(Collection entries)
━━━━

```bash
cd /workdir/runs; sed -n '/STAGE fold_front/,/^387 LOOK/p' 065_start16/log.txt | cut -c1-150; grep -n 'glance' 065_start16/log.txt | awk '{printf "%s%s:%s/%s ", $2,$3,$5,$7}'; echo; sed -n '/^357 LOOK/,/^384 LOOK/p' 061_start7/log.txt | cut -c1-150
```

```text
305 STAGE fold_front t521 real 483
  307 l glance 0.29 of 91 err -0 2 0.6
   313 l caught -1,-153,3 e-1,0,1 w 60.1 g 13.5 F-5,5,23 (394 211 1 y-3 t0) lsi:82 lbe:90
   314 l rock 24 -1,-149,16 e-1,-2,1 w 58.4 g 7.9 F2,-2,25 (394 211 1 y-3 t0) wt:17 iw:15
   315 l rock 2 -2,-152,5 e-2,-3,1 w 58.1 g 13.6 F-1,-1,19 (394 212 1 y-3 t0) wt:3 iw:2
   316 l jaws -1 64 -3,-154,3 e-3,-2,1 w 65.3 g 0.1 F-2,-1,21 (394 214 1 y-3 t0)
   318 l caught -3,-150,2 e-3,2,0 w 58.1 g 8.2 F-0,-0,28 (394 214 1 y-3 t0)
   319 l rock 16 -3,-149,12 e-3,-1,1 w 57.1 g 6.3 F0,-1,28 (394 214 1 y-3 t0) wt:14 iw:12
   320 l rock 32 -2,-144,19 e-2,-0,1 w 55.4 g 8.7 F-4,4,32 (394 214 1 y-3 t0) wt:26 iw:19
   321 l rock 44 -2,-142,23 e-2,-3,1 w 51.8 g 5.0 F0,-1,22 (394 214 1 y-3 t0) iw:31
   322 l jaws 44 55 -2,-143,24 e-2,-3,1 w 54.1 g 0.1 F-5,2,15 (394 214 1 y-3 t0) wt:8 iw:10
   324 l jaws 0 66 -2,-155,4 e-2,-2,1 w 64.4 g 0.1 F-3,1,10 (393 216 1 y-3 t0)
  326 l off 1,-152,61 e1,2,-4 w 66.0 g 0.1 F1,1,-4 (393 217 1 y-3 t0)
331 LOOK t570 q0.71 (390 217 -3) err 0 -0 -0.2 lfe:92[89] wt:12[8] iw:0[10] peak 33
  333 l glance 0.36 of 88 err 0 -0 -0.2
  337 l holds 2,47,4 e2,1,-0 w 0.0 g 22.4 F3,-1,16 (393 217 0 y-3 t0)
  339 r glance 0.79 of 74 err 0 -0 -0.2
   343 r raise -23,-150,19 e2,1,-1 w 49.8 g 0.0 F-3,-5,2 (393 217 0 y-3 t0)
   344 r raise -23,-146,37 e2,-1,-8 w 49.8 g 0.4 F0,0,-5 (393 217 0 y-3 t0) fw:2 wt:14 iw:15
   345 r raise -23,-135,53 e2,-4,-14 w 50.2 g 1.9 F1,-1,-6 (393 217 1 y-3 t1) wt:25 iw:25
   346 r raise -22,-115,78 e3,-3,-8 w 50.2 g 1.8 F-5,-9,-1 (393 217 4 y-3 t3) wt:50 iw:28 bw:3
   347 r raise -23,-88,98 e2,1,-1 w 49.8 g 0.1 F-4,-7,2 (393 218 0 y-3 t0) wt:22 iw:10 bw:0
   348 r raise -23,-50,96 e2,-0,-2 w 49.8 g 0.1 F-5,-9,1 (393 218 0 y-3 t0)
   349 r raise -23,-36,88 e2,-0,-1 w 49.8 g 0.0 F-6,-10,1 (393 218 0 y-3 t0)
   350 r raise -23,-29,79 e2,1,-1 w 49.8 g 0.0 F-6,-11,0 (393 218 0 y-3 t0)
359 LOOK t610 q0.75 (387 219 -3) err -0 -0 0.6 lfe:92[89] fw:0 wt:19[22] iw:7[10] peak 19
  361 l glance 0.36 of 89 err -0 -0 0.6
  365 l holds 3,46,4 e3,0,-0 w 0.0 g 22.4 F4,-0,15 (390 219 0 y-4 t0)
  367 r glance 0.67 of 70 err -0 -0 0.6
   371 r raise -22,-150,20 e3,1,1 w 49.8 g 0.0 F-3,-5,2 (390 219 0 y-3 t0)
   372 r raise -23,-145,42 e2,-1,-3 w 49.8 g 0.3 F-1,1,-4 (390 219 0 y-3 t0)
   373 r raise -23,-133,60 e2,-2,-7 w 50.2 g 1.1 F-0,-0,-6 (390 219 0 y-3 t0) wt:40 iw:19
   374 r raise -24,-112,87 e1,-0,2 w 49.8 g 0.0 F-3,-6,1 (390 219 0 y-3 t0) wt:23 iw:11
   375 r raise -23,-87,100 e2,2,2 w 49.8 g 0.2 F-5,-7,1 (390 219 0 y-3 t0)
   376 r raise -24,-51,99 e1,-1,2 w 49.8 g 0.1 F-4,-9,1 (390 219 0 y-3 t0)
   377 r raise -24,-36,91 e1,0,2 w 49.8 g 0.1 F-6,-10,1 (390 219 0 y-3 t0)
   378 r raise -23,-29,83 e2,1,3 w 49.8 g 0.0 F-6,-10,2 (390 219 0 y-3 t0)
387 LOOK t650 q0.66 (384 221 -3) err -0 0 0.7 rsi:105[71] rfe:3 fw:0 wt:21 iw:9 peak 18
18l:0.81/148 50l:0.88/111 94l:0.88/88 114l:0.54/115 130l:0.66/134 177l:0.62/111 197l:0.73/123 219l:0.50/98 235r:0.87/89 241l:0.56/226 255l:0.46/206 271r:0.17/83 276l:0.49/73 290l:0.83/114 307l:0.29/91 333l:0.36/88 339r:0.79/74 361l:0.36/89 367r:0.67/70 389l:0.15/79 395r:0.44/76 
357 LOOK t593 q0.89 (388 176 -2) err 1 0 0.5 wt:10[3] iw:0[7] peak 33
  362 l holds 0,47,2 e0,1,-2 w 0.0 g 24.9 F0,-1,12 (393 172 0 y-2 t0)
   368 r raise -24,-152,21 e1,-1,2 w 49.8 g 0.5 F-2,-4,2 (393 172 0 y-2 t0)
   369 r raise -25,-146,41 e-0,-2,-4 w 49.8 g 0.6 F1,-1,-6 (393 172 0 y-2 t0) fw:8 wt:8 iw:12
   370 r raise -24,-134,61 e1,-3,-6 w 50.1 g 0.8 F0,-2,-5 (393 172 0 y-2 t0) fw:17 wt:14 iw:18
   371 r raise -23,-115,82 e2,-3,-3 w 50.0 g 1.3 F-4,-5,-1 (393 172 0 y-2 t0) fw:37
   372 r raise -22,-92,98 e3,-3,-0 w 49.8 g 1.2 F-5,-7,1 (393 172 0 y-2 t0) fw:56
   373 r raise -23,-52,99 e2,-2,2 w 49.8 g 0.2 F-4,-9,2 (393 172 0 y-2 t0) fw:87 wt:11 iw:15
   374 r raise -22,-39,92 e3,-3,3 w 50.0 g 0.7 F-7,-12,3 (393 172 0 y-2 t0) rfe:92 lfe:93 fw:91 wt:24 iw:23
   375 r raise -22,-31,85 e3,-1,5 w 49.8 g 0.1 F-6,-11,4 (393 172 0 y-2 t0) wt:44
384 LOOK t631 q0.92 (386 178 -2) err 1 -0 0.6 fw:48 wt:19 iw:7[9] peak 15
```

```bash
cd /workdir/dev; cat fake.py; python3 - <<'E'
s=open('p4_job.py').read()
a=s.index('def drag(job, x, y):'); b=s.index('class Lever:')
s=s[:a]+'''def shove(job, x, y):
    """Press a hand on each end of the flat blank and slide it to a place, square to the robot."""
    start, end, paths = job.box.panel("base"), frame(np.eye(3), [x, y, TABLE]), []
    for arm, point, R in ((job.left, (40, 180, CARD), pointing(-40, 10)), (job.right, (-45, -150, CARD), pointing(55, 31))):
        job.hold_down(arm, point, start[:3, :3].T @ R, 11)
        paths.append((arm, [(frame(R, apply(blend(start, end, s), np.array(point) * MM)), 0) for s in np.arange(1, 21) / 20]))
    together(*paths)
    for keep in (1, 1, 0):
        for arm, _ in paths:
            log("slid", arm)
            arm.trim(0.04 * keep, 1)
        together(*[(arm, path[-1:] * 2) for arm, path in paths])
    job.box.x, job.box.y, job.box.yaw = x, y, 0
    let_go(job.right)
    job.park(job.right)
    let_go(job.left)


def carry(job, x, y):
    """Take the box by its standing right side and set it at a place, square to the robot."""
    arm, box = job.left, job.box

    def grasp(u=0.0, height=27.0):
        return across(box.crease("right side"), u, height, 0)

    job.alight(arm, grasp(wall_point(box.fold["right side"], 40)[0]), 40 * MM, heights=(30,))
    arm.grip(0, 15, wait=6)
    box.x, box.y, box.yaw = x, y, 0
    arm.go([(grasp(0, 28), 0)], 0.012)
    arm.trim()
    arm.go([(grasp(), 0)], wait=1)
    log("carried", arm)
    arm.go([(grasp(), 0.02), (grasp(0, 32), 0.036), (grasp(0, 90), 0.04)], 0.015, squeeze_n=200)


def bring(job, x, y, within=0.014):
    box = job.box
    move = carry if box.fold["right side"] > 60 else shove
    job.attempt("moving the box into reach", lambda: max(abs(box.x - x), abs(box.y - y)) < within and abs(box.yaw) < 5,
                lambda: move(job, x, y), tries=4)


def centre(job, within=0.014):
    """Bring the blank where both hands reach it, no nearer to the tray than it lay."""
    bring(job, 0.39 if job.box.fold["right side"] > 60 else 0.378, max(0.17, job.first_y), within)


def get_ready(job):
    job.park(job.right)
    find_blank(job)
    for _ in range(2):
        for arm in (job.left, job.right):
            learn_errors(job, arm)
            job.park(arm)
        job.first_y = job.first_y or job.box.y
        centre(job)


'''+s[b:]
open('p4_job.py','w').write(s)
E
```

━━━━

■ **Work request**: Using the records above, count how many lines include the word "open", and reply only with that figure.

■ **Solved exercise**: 2